Она встала на цыпочки, чтобы поцеловать его в уголок рта, и обратилась к нему на «ты», что бывало чрезвычайно редко:
— Я выгоню их до полуночи, а до той поры потерпи, дорогой! Я… я хочу этого так же, как и ты.
— Правда?
— Клянусь! А теперь пойдемте. Сотрите тут помаду. Вспомните, что вы мэтр Лежанвье, великий Лежанвье… Не забывайте этого ни на миг.
For he is a so jolly good fellow…[2] Их было восемь, они сидели рядком за двойным заграждением из хрусталя и столового серебра и хором горланили эту песенку, поднимая бокалы: Жоэлла, Билли Гамбург с Дото, мэтр Кольбер-Леплан, Дю Валь, Жаффе, Сильвия Лепаж, Меран.
Отпустив руку мужа, Диана быстро переметнулась в другой лагерь, и это она подняла первый тост. Она сказала:
— За моего дорогого мэтра!
Жоэлла непринужденно воскликнула:
— За Вэ-Эл!
С четырехлетнего возраста она звала отца по инициалам: «Вэ-Эл».
Билли Гамбург выразился витиевато:
— За единственного заступника сирот, который регулярно лишает «Вдову»[3] ее законной добычи!
Несколько притянуто за волосы — совершенно и духе Билли.
Доротея провозгласила:
— За непобедимого поборника невинных!
(И тотчас посмотрела на Билли, вопрошая глазами, верно ли она затвердила урок.)
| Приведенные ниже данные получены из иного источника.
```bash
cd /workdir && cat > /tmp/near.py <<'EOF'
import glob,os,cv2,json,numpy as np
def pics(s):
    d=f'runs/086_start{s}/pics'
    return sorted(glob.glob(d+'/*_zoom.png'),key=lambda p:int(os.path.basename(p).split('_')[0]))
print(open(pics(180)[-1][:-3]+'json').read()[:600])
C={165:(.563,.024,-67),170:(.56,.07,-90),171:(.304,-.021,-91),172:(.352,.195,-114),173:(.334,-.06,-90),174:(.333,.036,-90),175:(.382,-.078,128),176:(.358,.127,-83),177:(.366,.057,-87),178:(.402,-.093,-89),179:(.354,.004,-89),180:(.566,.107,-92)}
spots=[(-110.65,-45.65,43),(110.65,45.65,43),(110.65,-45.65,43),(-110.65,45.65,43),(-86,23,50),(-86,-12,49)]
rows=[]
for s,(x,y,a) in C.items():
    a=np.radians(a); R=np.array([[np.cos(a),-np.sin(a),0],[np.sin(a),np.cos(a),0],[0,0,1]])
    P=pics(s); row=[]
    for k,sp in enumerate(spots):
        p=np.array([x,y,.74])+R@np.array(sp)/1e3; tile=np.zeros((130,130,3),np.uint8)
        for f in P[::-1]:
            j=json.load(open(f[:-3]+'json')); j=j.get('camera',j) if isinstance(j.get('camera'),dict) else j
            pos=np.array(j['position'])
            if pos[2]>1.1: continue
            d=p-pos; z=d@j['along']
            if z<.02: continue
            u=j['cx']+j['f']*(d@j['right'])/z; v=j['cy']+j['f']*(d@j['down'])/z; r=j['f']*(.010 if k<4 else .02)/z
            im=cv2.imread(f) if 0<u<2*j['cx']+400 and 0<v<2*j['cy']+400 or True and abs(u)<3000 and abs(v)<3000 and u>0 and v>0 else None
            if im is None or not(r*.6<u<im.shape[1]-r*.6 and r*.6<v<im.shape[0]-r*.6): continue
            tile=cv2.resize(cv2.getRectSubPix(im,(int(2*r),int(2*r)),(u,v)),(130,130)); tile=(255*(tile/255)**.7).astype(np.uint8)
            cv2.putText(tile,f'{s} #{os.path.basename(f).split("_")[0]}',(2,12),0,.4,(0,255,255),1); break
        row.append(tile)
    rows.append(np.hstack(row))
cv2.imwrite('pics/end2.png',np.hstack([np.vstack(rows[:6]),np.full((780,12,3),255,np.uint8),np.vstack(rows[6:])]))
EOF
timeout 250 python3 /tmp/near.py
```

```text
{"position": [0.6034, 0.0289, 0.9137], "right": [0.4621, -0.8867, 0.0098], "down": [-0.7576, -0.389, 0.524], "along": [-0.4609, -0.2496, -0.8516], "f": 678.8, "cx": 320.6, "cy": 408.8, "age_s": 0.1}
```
Мэтр Кольбер-Леплан, старшина адвокатского сословия, торжественно заявил:
— Дозвольте мне, дорогой друг, подтвердить после вашего очередного успеха: вы делаете честь адвокатуре и ее старшине… Я пью за самого ревностного служителя Фемиды.
Так только говорилось: мэтр не пил ни капли.
«Такого вот наслушаешься — тошно станет, хоть беги к аферистам в услужение», — подумал Лежанвье.
Дю Валь, главный редактор «Эвенман», произнес:
— Неповторимый успех!
Свою журналистскую карьеру Дю Валь начинал как спортивный репортер.
Жаффе, художник, сказал:
— За черный монолит, который я вижу в черном и кобальте.
«На него и сердиться не стоит», — решил адвокат. Жаффе сам был черен, свою палитру ограничивал черным и кобальтом: его картины в желтых тонах ценились на вес золота.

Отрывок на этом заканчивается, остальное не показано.